The answer is to manage our minds. We need to manage our negative thinking in a way that does not deplete us or make us feel worse.
The first step to managing our minds is to know our brains and listen to it. What exactly are we thinking? We want to expose all the thoughts that we are aware of and unaware of. By journaling and writing freely for 10 or 15 minutes on whatever comes to mind without censoring yourself or judging it. If you don’t feel comfortable keeping this written work around afterward, you can always tear it up and through it out. That process alone can be sometime cathartic.
You want to write down what you are thinking about a given situation or yourself which is generating a strong emotion within you. We write it down in order to shine a light on it and understand what we are dealing with.
Now, once you’ve written down everything you want to get out, you may be tempted to start judging yourself or feel hopeless or less than. This is not the point of the exercise.
You and your thoughts do not need to be different or better.
But what we want to do is clean up our thinking about our thinking in order not to wear ourselves down and make ourselves feel worse. We want to be easy about and in our thinking, to be free from judgement or trying to change them. If we can understand what we are thinking, we will see the way we are looking at our world, our lives and ourselves. Then we can start changing our perspective and choosing thoughts that will help us to create new results. It will help us to create the results we want.
By realising that this negative thinking is in fact quite normal, we take some of the pressure off of ourselves to do better. Reassure yourself that these crappy thoughts are exactly what the brain was designed to do – protect us, keep us safe, look for problems. Remind yourself that nothing has gone wrong no matter what you are thinking and feeling. It’s OK.
Next, you want to explore why you might be thinking some of these thoughts. Literally ask yourself: “Why might I think this?” Some of these thoughts might make sense to you. Others may be playing on repeat in your head and it’s probable that these are thoughts you started thinking as a child. You may have started thinking them as a protection mechanism or because of the way you interpreted the world as a child. Your brain may have started thinking these thoughts because it didn’t know better and it couldn’t understand them any other way. We had limited reasoning and immature brains. Then we just drag them into adulthood because we aren’t aware of them and no one tells us otherwise.

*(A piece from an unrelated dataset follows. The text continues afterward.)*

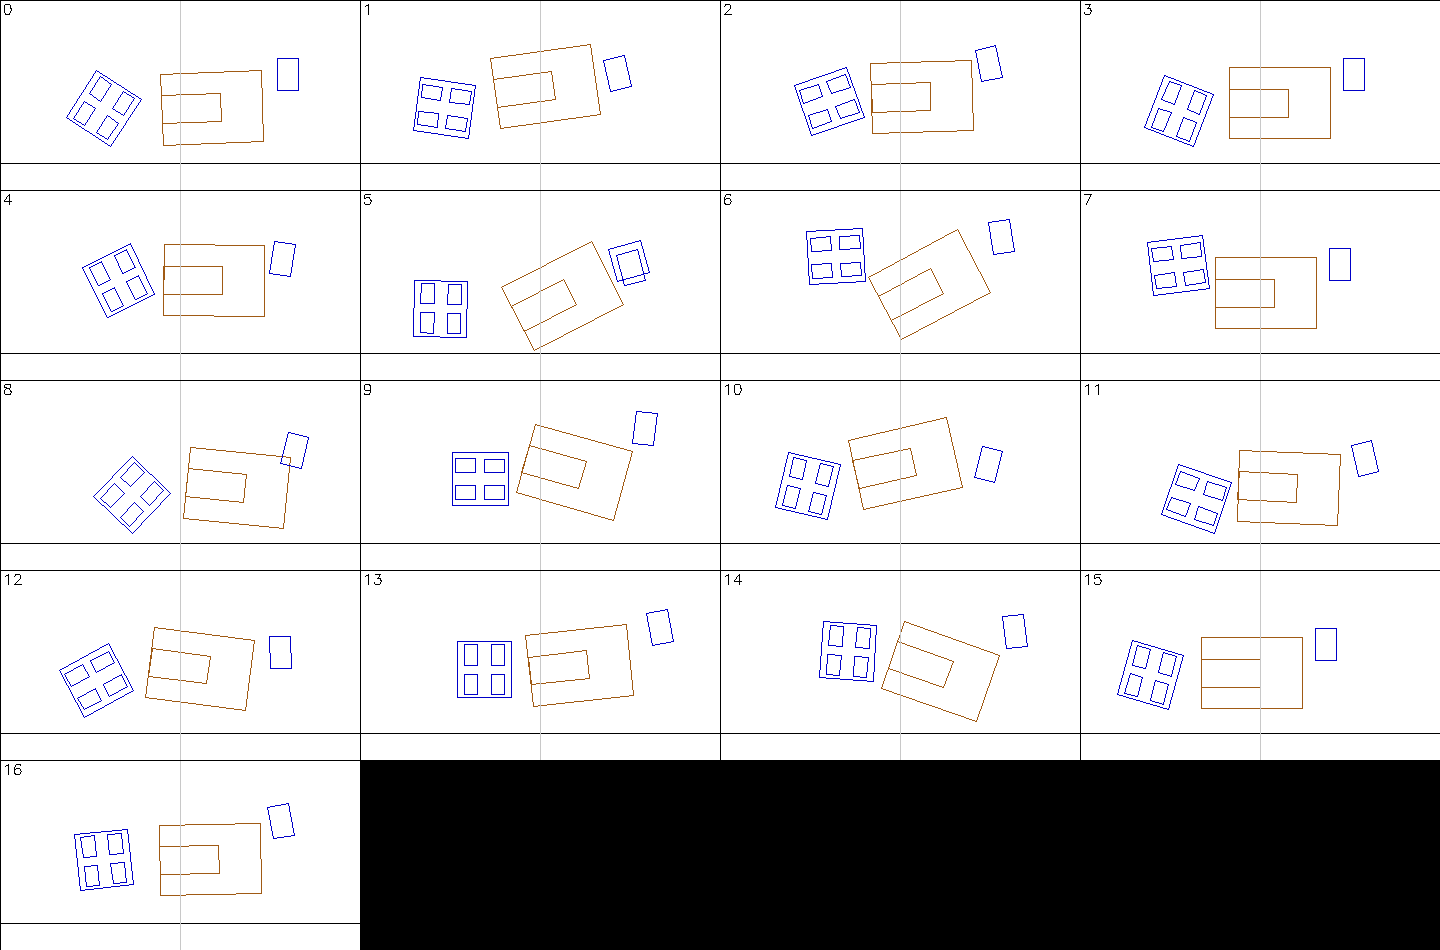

Hopefully this information will give you some relief. Even if you don’t make any other changes, knowing that you are perfectly normal and your thoughts are perfectly normal will help.
The next thing we want to do is counteract our negative thinking. After you have journalled your thoughts, it is helpful to make a table with 2 columns: one is your thought, the second is your thought in neutral.
So, if your thought was: I hate my body. In the second column, you could write: I have a body.
Or if your thought was: I really shouldn’t think about my sister in such a terrible way. Your neutral thought could be: I am having thoughts about my sister and that’s OK.
The idea here is to remove all adjectives or adverbs and strip it down to just facts. In this way, you are removing all judgement and reducing the emotion in your brain. You start to notice what is going on in your brain and you start to reduce all the drama.
This will definitely help you to start feeling better immediately, and you’ll start to decondition your brain.
List as many thoughts as you can from your journaling or which you are noticing as you go through your day. Ideally, you will start to do this regularly and definitely any time you are feeling particularly agitated or upset.
Once you’ve created awareness and normalised your thoughts and then started counteracting the negative ones, you can start to choose new thoughts that serve you and help you create the results you do want for your life.
If your original thought was ‘I hate my body’ and now you are practicing ‘I have a body’, ultimately your goal thought might be ‘I love my body’. This might seem like a big leap right now, and that’s OK.
You want to keep practicing your neutral thought until you believe it and it resonates with you. Then you can choose a new thought to practice. Maybe something like ‘My body is OK’, or ‘I like my body sometimes’. This will start you moving towards your ultimate goal of ‘I love my body’.
It’s a process and it’s important to actively practice your new thoughts, but it does become easier and it is very effective.
It’s also very effective to act as if you are already her – the one who believes your ultimate thought. Start behaving as she would.
When we start acting this way, our brain will want to catch up and truly make it a reality. It will want to close the gap. You can do this with any thought or behaviour. Act as if you already are her. It’s very powerful.
Learning to manage our minds is a process and skill. It takes time, effort and practice, but it is doable and implementing these concepts above will help to start moving forward a little with ease and compassion for yourself.
Thinking positive, being optimistic and using affirmations are fine but if we really want to feel better and change our thinking, the best way is to actively create awareness, normalise our thinking, counteract our thoughts and practice new ones.